Eddie laughs, tries not to let his nerves show by making a silly grimace in the direction of Gareth, who lovingly scoffs and rolls his eyes, says ‘You don’t need us for that, you’re pretty good at embarrassing yourself‘, just to be a little shit. And maybe that’s good, because it means they’re not pretending to be something they’re not. There’s no need to mask who they are in front of Steve, Eddie knows that.
He knows that, once they’ve warmed up to each other, they’ll get along just fine. But still, he can’t shake the funny feeling in his gut.
This is a big deal for him, finally introducing his boyfriend to the people who, apart from Wayne, mean most to him in this world. He wants, no, needs them to accept this new person in his life, because there is one thing he’s absolutely certain of – Steve is here to stay.

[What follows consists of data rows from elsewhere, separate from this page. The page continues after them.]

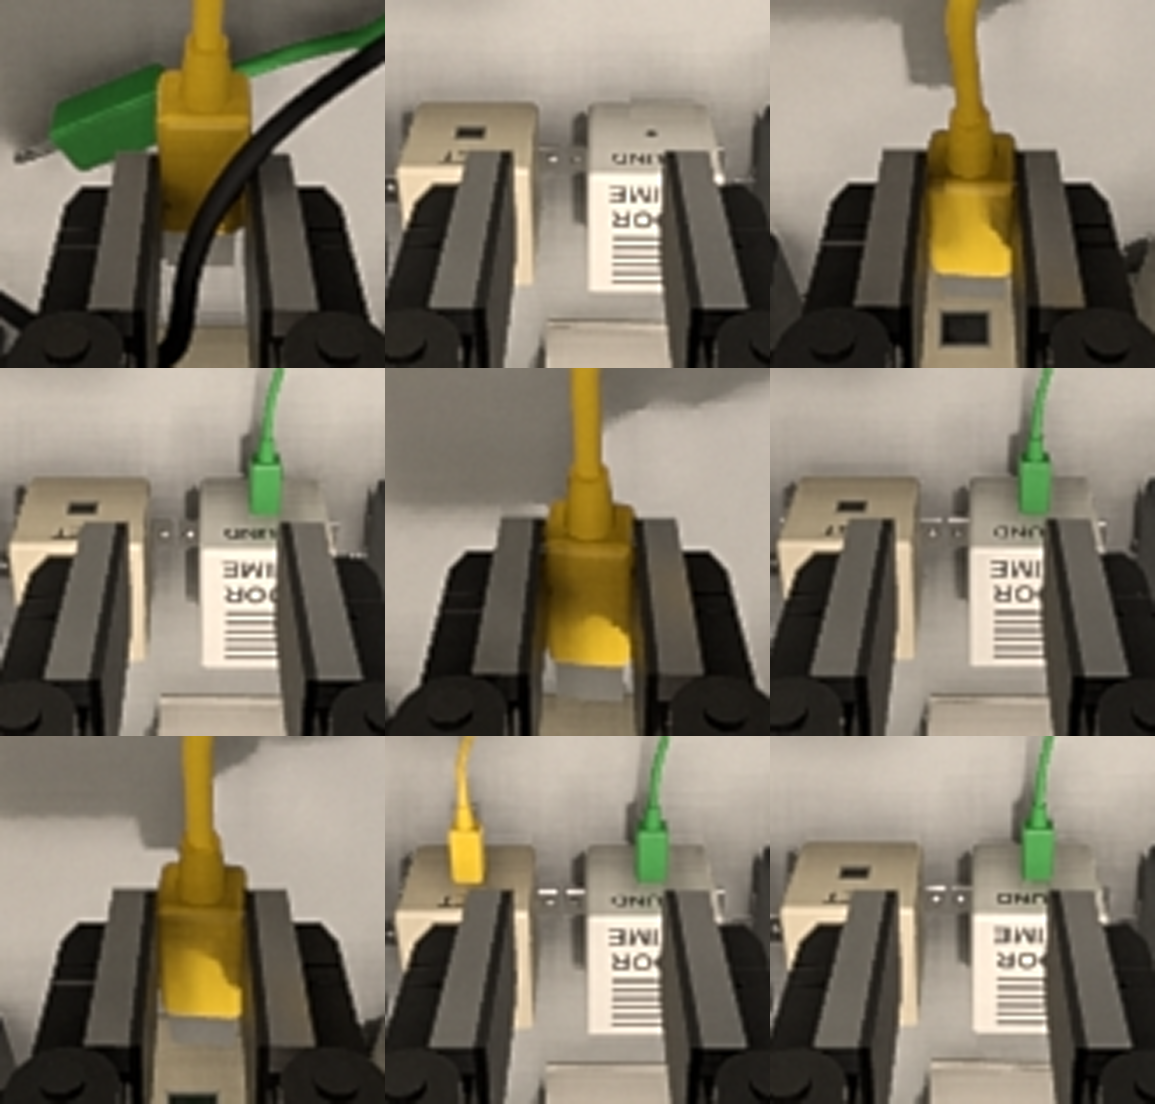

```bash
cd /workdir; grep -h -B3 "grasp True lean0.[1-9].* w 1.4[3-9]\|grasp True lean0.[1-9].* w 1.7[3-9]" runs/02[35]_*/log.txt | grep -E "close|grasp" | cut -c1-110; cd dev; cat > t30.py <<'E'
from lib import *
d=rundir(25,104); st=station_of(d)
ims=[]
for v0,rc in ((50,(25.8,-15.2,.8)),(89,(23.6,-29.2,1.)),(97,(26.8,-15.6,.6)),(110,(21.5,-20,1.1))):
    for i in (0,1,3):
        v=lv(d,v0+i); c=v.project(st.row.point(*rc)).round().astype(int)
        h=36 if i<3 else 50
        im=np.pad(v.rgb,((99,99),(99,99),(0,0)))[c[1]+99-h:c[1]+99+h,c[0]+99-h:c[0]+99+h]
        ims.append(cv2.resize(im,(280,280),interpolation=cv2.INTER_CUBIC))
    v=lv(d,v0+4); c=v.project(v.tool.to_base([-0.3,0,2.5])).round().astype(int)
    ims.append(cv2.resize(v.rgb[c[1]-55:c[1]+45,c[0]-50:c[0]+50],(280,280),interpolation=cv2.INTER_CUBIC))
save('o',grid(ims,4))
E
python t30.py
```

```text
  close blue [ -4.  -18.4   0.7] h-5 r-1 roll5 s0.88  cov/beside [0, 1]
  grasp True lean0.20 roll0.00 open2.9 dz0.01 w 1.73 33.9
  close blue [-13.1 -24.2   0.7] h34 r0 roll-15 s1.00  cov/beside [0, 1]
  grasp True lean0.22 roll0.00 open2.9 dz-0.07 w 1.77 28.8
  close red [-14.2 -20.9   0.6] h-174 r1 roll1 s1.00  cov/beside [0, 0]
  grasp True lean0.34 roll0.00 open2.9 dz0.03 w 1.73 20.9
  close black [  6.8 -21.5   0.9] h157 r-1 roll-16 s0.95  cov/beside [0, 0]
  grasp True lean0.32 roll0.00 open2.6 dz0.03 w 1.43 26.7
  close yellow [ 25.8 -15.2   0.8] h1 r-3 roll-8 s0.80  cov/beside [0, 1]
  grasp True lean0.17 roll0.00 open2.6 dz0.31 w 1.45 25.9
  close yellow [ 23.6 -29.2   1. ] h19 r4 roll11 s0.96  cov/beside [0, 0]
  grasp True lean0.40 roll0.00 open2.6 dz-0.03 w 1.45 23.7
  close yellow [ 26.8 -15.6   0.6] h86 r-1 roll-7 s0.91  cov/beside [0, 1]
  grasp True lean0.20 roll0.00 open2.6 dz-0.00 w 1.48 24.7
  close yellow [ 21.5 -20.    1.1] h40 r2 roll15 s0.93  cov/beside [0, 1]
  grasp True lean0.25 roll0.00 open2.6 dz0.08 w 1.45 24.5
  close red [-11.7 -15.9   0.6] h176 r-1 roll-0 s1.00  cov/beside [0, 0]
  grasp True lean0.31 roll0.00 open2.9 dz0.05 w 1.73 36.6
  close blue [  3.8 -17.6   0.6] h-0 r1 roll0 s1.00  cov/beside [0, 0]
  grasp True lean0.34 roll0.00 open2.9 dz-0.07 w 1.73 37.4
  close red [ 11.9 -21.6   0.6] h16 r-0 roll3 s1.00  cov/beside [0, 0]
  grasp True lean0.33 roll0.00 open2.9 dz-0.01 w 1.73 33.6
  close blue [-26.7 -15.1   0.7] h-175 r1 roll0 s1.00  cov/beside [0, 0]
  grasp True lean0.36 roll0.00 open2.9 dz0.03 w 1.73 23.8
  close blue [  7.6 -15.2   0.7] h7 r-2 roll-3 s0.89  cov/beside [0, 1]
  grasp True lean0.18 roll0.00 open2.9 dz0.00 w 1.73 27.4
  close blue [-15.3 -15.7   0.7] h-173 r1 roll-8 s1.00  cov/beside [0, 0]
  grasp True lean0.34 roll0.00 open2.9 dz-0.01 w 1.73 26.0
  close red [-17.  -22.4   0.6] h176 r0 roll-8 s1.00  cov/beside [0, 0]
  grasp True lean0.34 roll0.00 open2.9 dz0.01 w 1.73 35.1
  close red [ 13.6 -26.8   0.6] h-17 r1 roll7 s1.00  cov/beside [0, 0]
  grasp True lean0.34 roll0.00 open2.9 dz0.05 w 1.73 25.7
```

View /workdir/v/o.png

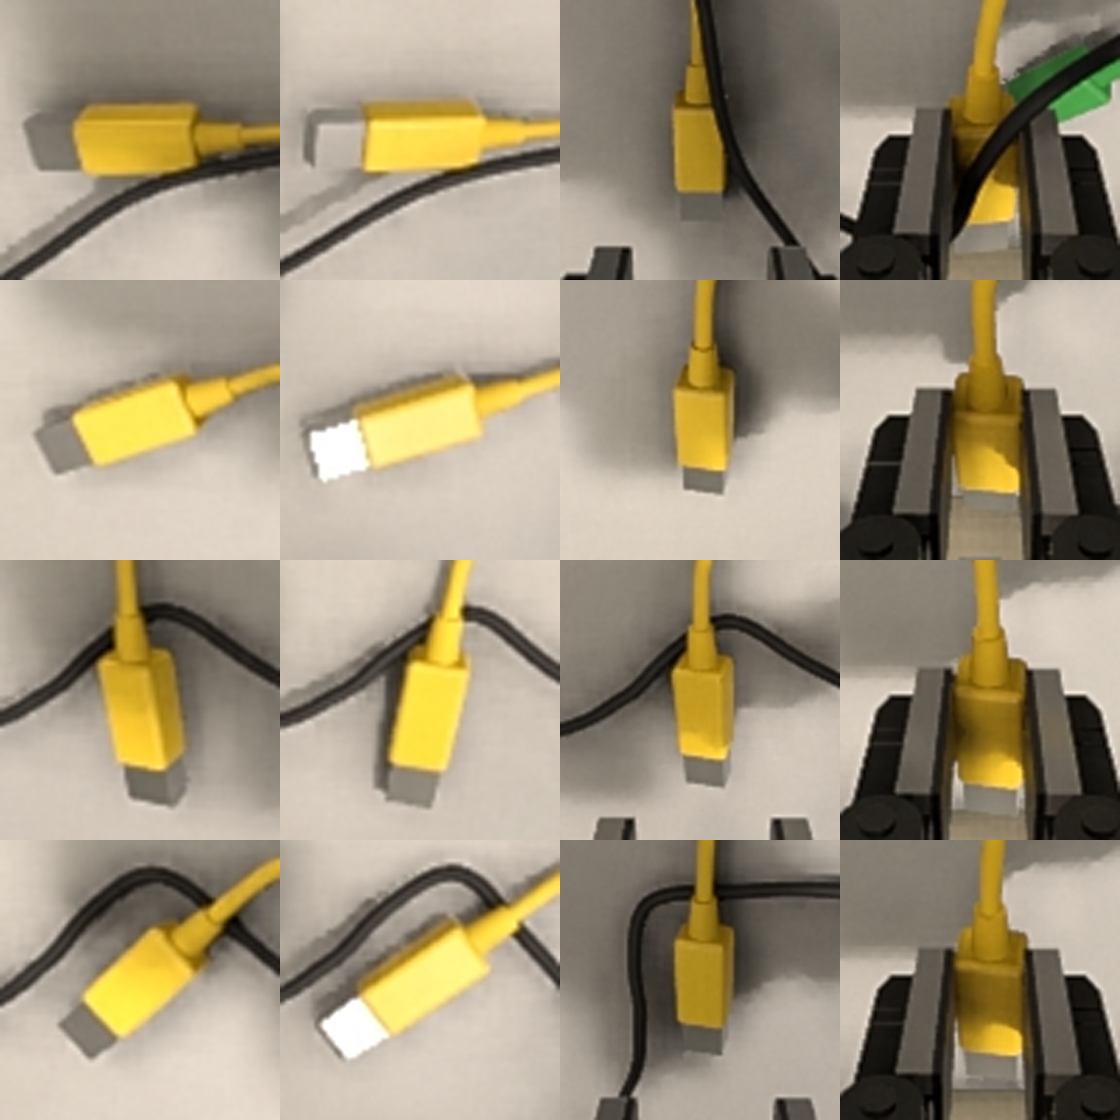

Gareth and Doug, being the lifesavers they are, immediately start wrapping Steve up in a conversation and it helps ease Eddie’s nerves a bit. But out of the corner of his eyes, he can see the tension in Jeff’s shoulders. Can sense his resentment of the situation even if Jeff is obviously trying his best not to show it.
He stands off to the side, pretending to tune his guitar which he’s definitely not. Eddie knows he’s already done that before even coming to the venue. Out of all of them, Jeff’s always been the closest to a professional.
It’s something Eddie admires, one of those things he loves about him.
Jeff and Eddie go way back, met long before Gareth and Doug entered the picture. They’ve been friends forever, through thick and thin, always together against the rest of the world.
He’d never admit it out loud but Jeff’s opinion matters most. And that’s not only because he’s his best best friend. It’s also because he doesn’t know what he’d do if Jeff didn’t give him his blessing. There’s so much at stake here, so much to possibly end in ruins. This is so much more complicated than just wanting his friend's approval - there's more to consider. More to fight for. So that's what Eddie is willing to do.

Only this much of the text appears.